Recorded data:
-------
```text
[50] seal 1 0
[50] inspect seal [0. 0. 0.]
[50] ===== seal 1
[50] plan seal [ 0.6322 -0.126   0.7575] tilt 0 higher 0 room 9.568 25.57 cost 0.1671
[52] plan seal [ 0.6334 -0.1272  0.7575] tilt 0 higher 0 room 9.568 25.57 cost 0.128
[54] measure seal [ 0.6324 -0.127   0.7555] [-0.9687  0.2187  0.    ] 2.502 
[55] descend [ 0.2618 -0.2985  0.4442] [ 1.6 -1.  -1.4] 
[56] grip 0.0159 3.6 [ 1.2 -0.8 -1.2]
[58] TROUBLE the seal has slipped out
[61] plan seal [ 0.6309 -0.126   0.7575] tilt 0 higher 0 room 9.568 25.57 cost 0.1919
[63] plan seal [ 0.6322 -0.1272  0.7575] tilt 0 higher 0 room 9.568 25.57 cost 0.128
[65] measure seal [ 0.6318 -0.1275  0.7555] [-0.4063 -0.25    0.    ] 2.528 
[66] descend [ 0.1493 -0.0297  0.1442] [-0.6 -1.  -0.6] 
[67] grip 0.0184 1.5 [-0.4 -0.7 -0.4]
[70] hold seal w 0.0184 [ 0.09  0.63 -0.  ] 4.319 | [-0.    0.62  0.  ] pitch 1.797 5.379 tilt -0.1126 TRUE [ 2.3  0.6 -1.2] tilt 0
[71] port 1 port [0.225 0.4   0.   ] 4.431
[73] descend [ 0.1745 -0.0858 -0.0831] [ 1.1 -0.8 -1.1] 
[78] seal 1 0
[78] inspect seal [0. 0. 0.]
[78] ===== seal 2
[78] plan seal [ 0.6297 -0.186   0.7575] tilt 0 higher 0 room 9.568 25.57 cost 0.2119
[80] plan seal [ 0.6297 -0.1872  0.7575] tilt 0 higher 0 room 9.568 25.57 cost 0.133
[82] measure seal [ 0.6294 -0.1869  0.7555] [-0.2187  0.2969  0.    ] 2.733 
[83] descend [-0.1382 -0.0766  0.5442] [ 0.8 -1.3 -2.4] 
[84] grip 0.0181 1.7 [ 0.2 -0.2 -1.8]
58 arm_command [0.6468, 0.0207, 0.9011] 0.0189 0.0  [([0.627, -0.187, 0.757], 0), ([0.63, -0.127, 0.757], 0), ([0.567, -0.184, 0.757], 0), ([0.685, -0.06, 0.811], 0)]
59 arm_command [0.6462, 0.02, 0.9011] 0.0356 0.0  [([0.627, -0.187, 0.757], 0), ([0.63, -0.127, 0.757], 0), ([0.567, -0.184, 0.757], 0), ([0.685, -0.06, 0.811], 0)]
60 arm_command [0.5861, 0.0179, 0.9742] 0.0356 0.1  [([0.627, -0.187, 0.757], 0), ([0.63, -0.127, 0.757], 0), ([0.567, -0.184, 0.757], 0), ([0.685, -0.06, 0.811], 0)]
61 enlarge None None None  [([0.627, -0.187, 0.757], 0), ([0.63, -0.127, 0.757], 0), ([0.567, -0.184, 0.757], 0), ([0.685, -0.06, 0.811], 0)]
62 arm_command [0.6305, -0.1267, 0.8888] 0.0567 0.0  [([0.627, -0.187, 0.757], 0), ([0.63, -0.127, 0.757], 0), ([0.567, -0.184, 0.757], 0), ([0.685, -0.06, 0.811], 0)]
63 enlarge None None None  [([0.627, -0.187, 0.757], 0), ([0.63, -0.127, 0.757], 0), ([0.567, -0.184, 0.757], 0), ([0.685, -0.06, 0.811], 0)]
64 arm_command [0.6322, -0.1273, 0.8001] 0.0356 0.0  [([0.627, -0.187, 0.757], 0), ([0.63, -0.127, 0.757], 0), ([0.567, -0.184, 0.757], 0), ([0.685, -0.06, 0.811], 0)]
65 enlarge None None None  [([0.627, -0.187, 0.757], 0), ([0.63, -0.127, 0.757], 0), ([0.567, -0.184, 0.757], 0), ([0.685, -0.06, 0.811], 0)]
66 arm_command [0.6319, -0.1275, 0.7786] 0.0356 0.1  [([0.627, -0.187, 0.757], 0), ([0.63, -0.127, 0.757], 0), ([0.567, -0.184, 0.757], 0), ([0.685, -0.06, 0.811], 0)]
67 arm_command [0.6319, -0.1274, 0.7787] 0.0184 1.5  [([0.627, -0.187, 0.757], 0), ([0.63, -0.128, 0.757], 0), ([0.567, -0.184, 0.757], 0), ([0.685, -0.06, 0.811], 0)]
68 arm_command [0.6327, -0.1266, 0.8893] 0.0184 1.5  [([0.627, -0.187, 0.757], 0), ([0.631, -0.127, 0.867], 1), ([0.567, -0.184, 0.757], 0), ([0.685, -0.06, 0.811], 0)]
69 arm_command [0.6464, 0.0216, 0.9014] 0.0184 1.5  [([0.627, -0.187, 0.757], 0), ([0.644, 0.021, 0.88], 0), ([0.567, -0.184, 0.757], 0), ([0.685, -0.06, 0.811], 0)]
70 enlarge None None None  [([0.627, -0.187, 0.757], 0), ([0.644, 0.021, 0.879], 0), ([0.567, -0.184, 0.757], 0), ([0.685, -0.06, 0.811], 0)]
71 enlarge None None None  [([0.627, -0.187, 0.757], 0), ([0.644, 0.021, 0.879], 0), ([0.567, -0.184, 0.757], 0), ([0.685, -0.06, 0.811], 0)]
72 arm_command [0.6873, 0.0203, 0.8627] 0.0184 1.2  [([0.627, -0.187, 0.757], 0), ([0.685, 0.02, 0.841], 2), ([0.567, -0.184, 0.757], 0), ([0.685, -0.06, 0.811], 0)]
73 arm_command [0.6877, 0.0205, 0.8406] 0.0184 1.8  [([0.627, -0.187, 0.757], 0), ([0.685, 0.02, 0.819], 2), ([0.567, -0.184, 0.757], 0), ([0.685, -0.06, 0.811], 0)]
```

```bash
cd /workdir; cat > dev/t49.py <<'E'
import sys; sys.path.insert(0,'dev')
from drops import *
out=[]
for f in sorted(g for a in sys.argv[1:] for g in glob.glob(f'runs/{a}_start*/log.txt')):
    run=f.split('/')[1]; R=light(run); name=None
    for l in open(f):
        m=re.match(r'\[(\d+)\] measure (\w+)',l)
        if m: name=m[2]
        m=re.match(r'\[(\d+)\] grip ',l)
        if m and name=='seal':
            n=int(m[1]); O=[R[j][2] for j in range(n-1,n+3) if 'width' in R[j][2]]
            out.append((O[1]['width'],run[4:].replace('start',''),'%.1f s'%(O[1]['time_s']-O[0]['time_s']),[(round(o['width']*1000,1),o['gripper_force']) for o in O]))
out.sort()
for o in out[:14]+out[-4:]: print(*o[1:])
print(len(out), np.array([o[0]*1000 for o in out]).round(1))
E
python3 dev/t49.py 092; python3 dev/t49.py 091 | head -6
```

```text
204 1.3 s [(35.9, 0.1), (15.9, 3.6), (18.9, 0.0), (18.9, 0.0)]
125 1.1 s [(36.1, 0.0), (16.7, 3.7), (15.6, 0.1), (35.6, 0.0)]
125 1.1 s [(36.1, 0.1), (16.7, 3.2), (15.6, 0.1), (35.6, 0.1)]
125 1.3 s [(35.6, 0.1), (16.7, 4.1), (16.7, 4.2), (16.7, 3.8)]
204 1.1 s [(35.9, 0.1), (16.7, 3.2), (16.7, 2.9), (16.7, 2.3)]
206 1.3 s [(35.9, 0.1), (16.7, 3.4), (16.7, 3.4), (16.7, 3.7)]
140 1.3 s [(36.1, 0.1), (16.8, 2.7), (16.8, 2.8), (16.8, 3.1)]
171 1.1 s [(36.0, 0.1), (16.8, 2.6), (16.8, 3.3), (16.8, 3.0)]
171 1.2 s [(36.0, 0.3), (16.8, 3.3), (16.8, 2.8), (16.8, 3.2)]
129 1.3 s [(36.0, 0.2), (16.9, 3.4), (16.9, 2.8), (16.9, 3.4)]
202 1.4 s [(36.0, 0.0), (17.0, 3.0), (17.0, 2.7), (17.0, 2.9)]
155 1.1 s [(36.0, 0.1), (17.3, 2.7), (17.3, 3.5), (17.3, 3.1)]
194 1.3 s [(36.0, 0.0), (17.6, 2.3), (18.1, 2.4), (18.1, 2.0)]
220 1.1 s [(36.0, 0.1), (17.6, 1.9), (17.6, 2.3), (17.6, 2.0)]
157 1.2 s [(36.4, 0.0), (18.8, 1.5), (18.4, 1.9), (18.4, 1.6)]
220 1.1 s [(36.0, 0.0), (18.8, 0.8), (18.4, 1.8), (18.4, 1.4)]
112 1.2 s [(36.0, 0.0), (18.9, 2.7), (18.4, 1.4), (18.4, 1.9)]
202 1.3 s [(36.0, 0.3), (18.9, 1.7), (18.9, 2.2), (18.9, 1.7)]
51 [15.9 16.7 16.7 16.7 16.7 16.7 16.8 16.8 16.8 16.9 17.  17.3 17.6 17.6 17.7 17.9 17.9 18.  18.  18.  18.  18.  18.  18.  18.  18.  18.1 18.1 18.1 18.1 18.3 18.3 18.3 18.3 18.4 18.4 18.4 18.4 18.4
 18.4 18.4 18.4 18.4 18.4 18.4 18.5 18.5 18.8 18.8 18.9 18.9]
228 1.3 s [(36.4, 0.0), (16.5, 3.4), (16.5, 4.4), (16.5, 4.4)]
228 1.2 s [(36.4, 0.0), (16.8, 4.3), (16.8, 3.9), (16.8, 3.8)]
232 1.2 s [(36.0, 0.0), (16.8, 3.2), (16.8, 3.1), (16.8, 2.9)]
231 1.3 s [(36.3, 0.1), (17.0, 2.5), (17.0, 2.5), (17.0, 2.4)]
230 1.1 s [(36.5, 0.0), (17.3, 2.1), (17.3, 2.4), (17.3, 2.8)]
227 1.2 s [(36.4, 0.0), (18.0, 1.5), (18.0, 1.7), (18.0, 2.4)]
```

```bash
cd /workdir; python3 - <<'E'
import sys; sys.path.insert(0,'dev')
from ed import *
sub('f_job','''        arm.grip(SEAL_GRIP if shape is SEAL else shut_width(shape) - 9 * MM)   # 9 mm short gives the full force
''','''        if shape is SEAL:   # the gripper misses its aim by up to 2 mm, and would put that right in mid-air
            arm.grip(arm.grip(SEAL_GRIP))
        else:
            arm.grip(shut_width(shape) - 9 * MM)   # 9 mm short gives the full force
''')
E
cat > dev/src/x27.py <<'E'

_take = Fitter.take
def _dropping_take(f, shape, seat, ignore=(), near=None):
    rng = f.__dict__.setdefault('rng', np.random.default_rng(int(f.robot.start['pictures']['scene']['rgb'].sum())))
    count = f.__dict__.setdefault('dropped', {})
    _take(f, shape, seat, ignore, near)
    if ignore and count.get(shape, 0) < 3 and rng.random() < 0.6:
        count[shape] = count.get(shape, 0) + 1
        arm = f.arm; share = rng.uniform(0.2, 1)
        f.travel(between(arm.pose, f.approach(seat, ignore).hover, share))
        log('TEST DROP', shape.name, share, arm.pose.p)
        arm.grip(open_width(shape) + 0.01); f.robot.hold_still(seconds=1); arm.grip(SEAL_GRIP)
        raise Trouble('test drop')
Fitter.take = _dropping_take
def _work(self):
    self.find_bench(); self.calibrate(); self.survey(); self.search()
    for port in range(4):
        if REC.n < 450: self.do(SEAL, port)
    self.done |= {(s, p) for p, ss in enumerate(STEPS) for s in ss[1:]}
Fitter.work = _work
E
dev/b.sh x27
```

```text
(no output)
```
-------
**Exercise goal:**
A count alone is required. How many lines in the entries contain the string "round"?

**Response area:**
2